Какой-то знакомый, досконально осведомленный о повадках грызунов, порекомендовал им подержать над огнем кусочек кокосового ореха, потом слегка поджарить его и употребить как приманку – против этого аромата ни одна крыса не устоит. Он добавил: – Прибежит бегом, хоть из Дели. – Никто не понял, при чем здесь Дели, но спрашивать не стали, потому что говорил он веско. И еще он посоветовал замаскировать мышеловку джутовым мешком. Они выполнили его указания и стали ждать. Всю ночь ничто не нарушало тишину. А потом, часов в восемь утра, раздался резкий стук, словно грянул ружейный выстрел. В ту же минуту из разных концов дома прозвучал многоголосый крик: «Мышеловка захлопнулась!» И тут же мать, творившая молитву у священного дерева туласи, забыв о богах, поспешила в кладовую. Школьница, готовившая у себя в комнате уроки, выронила перо. Старший сын, чьи мысли были заняты предстоящим экзаменом в колледже, в то время как его пальцы перебирали куртки, выбирая, какая лучше подходит к рыжим вельветовым штанам, помчался со всех ног на место происшествия. Отец, заполнявший бланк для уплаты подоходного налога, заткнул перо за ухо и поспешил туда же. Они развернули складки мешковины, и вот он предстал перед ними – крошечный крысенок, еле видный в углу, куда он забился подальше от людских глаз; воплощенная тщета земная – тщательно задуманная и оберегаемая жизнь, которой предстояло угаснуть от аромата поджаренного кокосового ореха.
– Он совсем как Мики Маус! – радостно воскликнул младший мальчик, опустившись на колени и заглядывая сквозь прутья.

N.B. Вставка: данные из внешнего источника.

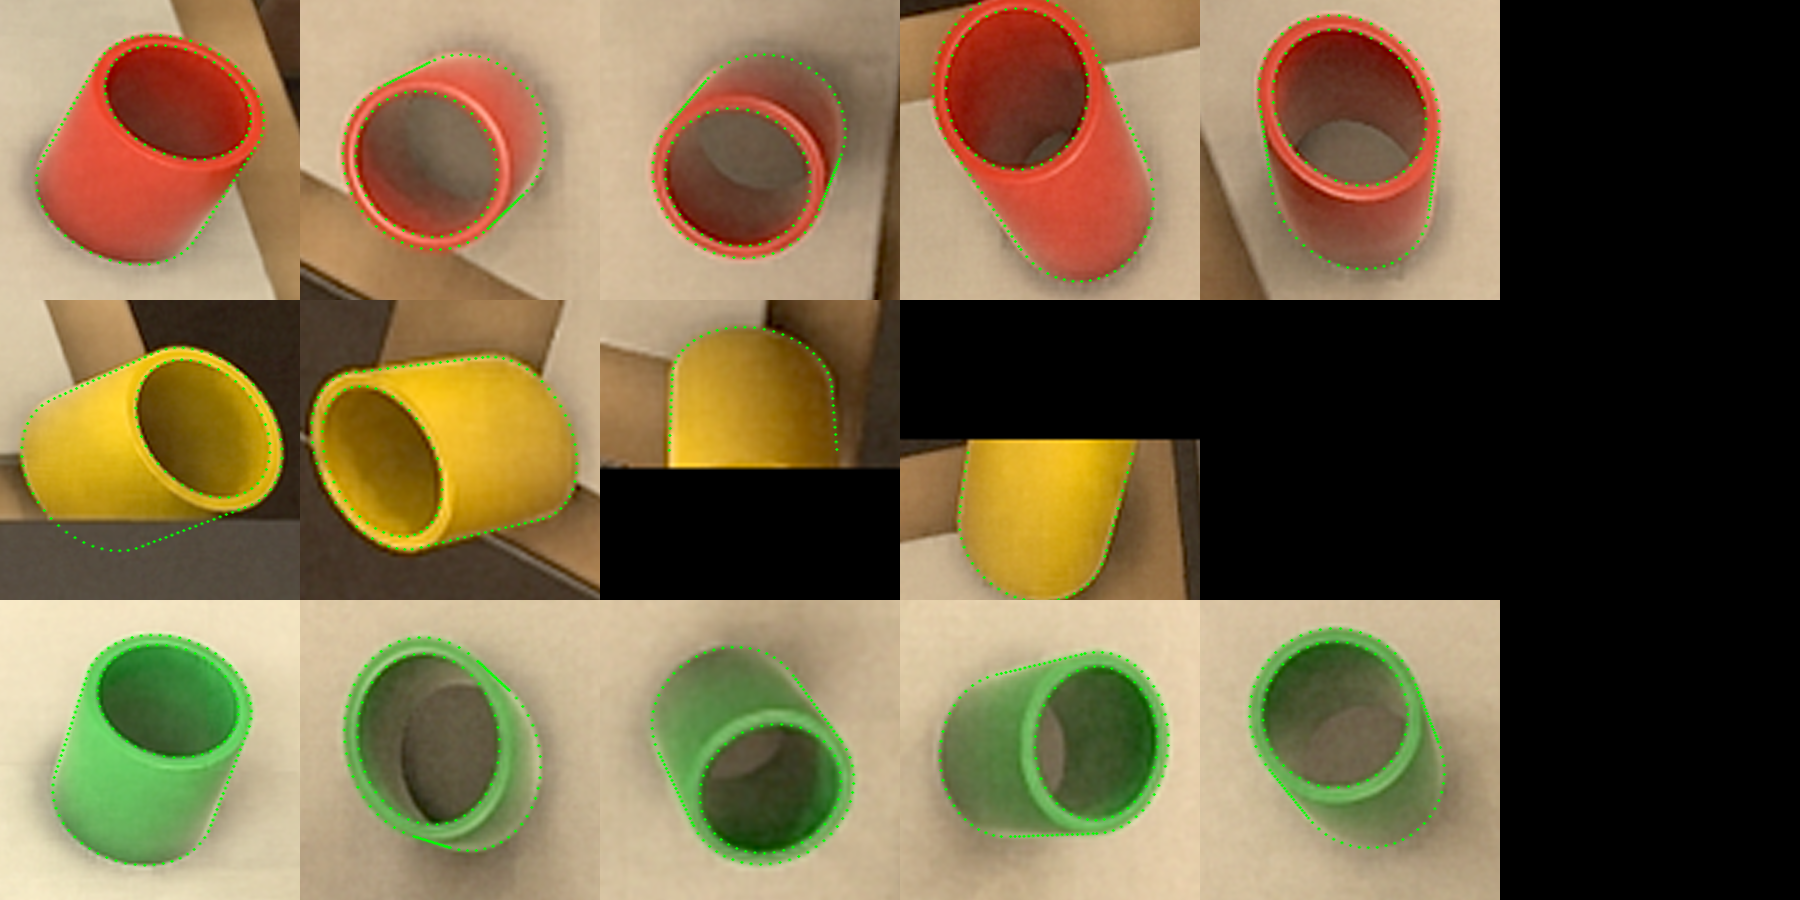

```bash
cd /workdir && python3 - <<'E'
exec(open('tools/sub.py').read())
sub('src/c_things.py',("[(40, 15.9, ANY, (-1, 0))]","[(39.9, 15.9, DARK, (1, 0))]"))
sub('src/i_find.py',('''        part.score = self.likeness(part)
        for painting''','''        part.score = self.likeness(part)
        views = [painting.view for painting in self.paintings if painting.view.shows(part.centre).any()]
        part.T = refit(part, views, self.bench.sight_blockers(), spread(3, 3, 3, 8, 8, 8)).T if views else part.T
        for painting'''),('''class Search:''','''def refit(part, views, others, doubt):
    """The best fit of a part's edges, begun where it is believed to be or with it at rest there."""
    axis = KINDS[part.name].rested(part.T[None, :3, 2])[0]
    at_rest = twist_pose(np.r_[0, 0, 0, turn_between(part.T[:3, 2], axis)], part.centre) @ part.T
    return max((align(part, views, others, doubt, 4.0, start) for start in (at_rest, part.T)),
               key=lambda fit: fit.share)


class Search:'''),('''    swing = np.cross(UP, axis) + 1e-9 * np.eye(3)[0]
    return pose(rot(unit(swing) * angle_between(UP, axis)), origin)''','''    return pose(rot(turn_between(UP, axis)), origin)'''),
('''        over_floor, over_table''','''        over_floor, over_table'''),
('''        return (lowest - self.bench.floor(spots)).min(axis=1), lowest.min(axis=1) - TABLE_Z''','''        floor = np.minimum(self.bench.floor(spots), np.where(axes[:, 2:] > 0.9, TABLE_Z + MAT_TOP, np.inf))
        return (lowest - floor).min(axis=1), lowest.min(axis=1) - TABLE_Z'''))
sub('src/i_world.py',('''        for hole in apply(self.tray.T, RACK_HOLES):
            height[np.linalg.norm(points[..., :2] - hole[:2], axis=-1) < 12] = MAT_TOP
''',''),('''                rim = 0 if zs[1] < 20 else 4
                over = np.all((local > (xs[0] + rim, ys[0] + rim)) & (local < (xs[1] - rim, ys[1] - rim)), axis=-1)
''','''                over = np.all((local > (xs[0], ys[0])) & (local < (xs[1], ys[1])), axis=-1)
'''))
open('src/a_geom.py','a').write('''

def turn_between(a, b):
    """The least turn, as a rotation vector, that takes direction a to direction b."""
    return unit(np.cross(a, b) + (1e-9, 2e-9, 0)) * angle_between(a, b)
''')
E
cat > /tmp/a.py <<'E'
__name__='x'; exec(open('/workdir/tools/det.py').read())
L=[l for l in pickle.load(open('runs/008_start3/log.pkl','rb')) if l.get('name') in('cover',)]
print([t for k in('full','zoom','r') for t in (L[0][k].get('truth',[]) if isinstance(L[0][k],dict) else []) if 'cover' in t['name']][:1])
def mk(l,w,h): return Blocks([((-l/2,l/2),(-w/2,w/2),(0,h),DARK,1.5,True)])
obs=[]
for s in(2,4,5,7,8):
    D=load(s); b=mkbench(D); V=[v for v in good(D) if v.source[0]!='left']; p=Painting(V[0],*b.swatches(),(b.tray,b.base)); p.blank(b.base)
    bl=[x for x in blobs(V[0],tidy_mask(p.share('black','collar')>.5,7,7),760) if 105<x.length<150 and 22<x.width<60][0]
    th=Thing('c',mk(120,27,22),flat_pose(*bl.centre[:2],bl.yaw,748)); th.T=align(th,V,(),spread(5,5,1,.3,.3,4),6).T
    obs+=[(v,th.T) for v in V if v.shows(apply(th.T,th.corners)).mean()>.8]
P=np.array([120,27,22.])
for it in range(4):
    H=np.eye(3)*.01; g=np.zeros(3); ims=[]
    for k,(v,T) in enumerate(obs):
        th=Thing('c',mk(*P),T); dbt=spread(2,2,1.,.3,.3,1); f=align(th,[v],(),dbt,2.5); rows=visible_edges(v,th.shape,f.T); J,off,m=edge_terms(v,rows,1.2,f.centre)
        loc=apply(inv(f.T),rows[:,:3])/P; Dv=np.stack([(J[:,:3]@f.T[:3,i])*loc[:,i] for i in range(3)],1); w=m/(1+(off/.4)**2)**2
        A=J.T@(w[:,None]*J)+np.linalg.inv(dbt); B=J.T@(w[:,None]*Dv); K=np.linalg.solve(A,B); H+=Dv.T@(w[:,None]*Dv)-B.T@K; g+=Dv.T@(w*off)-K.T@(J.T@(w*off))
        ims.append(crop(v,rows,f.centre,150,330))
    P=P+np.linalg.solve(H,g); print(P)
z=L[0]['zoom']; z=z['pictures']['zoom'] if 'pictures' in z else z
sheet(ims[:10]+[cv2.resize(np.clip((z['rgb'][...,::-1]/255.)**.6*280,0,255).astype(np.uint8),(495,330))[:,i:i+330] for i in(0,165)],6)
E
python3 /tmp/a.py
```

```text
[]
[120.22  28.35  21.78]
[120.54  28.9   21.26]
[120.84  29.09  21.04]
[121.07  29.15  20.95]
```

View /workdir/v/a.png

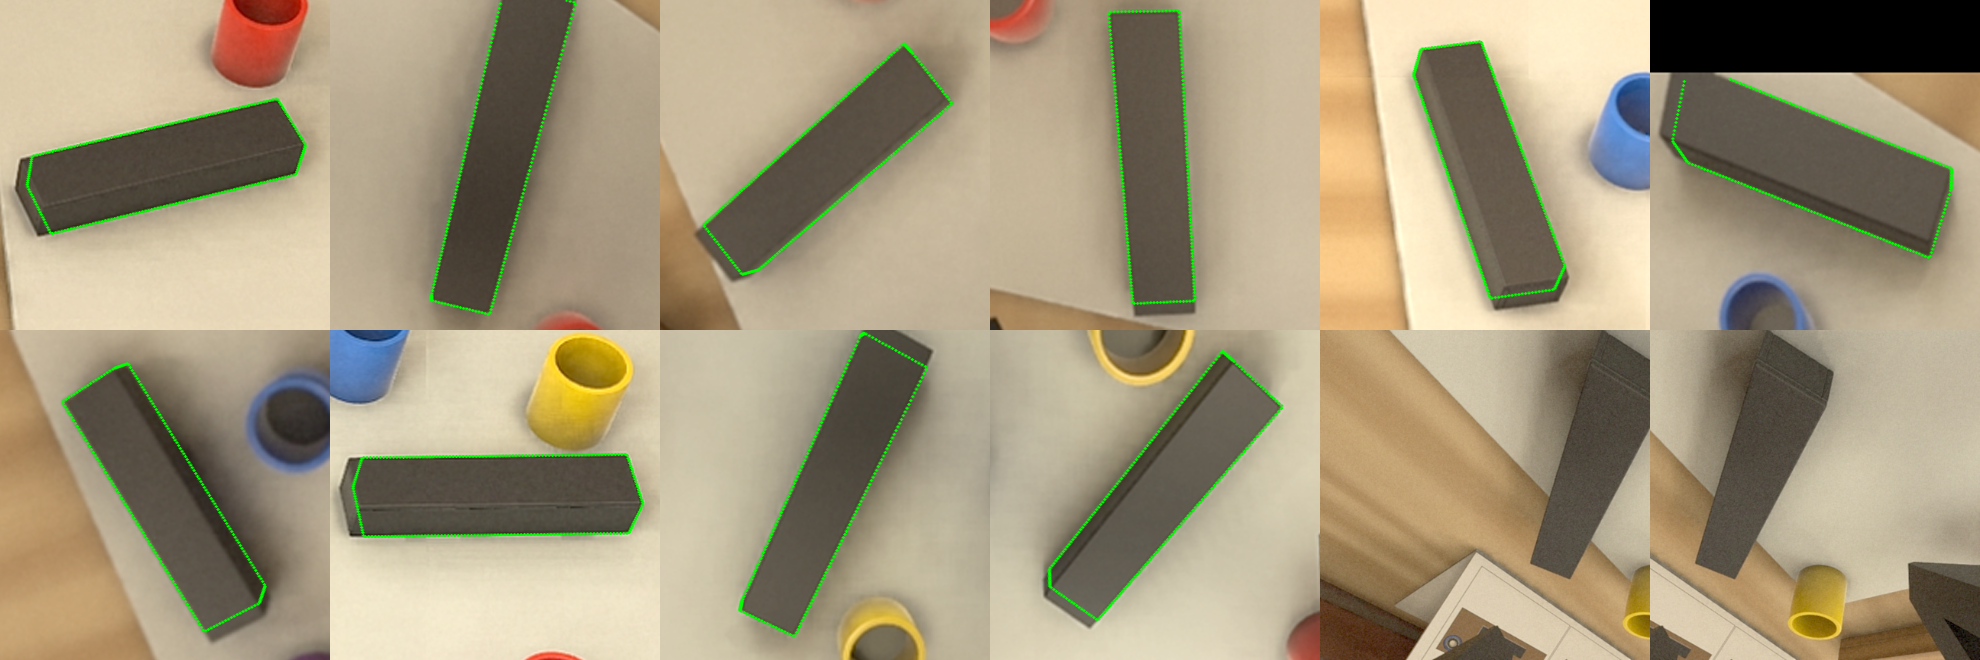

– Хорош Мики Маус! – возразил старший и тут же выложил солидный запас статистических данных: крысы съедают за день сто тысяч тонн зерна; эта тварь прогрызает и портит еженедельно двадцать тысяч тюков мануфактуры и других товаров; каждый четвертый обитатель субконтинента рискует умереть от укуса крысы или от бактерии чумы, которые она переносит. Все подивились осведомленности молодого человека. Отец и тот проникся к нему уважением. Он вспомнил, как зарыдала его любимая дочь при виде испорченного сари. Он сказал: Безусловно, это национальная угроза. О том, чтобы выпустить его, не может быть и речи. – Он словно выступал в защиту национальных интересов. Младший мальчик попробовал вставить слово, но от него отмахнулись и прямо заявили ему, что никаких выступлений в пользу подсудимого больше не допустят. С минуту все постояли в степенном молчании. Отец, прежде чем вынести приговор, подвигал перо за ухом, поправил очки и откашлялся. Потом произнес: – Скажи слуге, пусть вынесет его во двор и утопит. – Вид у него при этом был свирепый, и он тут же покинул зал суда. Ушли и мать с дочерью. Младший мальчик уже подумывал о том, чтобы открыть дверцу и выпустить узника, но старший брат стоял рядом и внимательно за ним наблюдал. Услышав в коридоре шаги, мальчуган вскочил с колен. Он знал, что это идет слуга, что сейчас он унесет мышеловку ни место казни, и совсем было решил сбежать от этого печального зрелища. Однако болезненное любопытство взяло верх, и он безмолвно последовал за слугой, уносившим мышеловку.